There are many all-in-one language programs that will cover your training and assist you with placement in your country of choice. Go Overseas is a good place to start, and lets you compare programs by country or type of certification. This can be especially helpful for first-time teachers, since you would otherwise be on your own to get situated in a foreign country. Applying for a work visa, finding a place to live, setting up banking, building your support system and social group in a non-English speaking country can be a daunting task!
If possible, inquire with the corresponding foreign language department on your campus, and ask if they have a preferred program or can put you in contact with other students who taught abroad. Your school may already have a relationship with a program, or career fairs on campus. Investigate the information already available to you as a student.
You can of course take it upon yourself to facilitate your journey abroad, and after you complete your required certification courses, there are a number of free job boards and resources at your disposal.
Most foreign English teaching jobs require a certificate, which can be completed online, through a placement program, or locally. Some programs require at least a BA, but not all, and it largely depends on the demands of your employer school. A background in education can add to your skill set and can make you stand out as an applicant.
Some programs and employer schools have a preference for one certificate over others, so be sure to check on what you’ll need before enrolling in a qualification program. There are a few different kinds of certificates:
- TEFL – Teaching English as a Foreign Language. This is the most common and widely used certification internationally. It provides skills needed to teach students who do not speak English as their primary language. TEFL has a minimum 100 hour training course, though 120 hours of training is commonly expected.
- TESL – Teaching English as a Second Language. This qualification is for teaching students who do not speak English as a primary language, but are currently living in a native English speaking country.
- TESOL – Teaching English to Speakers Of another Language. This is a newer certificate path, and combines aspects of TEFL and TESL. TESOL is more commonly issued by British, Canadian and Australian training centers.
- CELTA – Certificate in English Language Teaching to Adults. University of Cambridge’s branded certificate program. It is the equivalent of the TEFL certification.
Being a foreigner – things to consider
Lets say you chose your country, nailed the training program, found a great school and have moved across the world to start teaching. Now comes the most challenging part of your career path!
Living alone in a foreign country, especially if English is not commonly spoken, can be a taxing experience. All the social cues and rules that are second nature at home are useless here, and you’ll have to slowly relearn how to operate as a citizen in your new home. Ordering in a restaurant, shopping for groceries, washing your clothes, setting up your phone plan, taking out the garbage – everything has to be relearned.
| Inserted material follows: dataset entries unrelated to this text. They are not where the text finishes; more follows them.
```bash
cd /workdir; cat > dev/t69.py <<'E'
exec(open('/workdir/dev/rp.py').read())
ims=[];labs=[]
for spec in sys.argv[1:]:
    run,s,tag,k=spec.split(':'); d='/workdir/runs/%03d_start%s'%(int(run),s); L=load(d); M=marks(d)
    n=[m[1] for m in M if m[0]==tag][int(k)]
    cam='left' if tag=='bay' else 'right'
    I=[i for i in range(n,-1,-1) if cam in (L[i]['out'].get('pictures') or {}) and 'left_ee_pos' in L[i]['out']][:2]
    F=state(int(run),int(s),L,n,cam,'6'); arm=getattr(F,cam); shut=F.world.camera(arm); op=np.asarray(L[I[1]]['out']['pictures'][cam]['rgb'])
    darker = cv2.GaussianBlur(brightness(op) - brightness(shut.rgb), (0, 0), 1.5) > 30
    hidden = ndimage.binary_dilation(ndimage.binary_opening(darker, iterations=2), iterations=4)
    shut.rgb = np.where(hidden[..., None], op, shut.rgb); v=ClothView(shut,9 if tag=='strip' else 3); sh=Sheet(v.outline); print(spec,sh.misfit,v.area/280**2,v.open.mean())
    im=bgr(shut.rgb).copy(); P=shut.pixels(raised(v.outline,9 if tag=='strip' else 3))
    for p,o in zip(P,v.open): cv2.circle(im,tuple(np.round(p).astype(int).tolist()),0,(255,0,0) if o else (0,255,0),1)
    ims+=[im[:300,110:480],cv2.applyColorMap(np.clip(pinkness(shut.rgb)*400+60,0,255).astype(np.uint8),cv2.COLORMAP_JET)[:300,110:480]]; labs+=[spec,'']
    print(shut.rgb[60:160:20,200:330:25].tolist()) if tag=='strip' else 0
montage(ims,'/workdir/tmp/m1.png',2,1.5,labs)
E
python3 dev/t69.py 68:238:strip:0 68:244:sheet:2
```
As a result, some teachers feel increasingly isolated, and eventually break their contract and return home before the school year is done.
In order to combat culture shock and home sickness, it’s vital to cultivate a support group of friends and other foreigners who can sympathize with your unique situation and provide support and guidance. There may be other foreign teachers at your school, or popular hangouts where ex-pats gather. Seek out forums, online resources and social circles for expats and set yourself up for success when you inevitably feel homesick for your favorite junk food, or frustrated by your inability to wash your clothes.
Best of Luck!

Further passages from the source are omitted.